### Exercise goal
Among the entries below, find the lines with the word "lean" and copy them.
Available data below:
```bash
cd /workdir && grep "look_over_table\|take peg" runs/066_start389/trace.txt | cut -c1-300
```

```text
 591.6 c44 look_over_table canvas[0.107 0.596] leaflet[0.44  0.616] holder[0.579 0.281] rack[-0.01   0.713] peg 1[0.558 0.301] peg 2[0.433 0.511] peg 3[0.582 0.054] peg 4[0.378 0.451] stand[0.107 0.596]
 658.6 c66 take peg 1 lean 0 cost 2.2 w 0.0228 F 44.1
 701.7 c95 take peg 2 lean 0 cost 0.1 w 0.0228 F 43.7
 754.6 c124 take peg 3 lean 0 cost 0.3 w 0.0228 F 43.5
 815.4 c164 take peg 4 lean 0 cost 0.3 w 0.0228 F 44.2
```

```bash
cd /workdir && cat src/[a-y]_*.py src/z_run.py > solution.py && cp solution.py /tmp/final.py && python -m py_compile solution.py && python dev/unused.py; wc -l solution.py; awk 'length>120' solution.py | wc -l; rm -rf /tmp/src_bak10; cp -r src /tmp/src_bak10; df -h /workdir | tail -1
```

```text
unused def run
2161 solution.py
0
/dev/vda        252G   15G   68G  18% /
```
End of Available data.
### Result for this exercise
 658.6 c66 take peg 1 lean 0 cost 2.2 w 0.0228 F 44.1
 701.7 c95 take peg 2 lean 0 cost 0.1 w 0.0228 F 43.7
 754.6 c124 take peg 3 lean 0 cost 0.3 w 0.0228 F 43.5
 815.4 c164 take peg 4 lean 0 cost 0.3 w 0.0228 F 44.2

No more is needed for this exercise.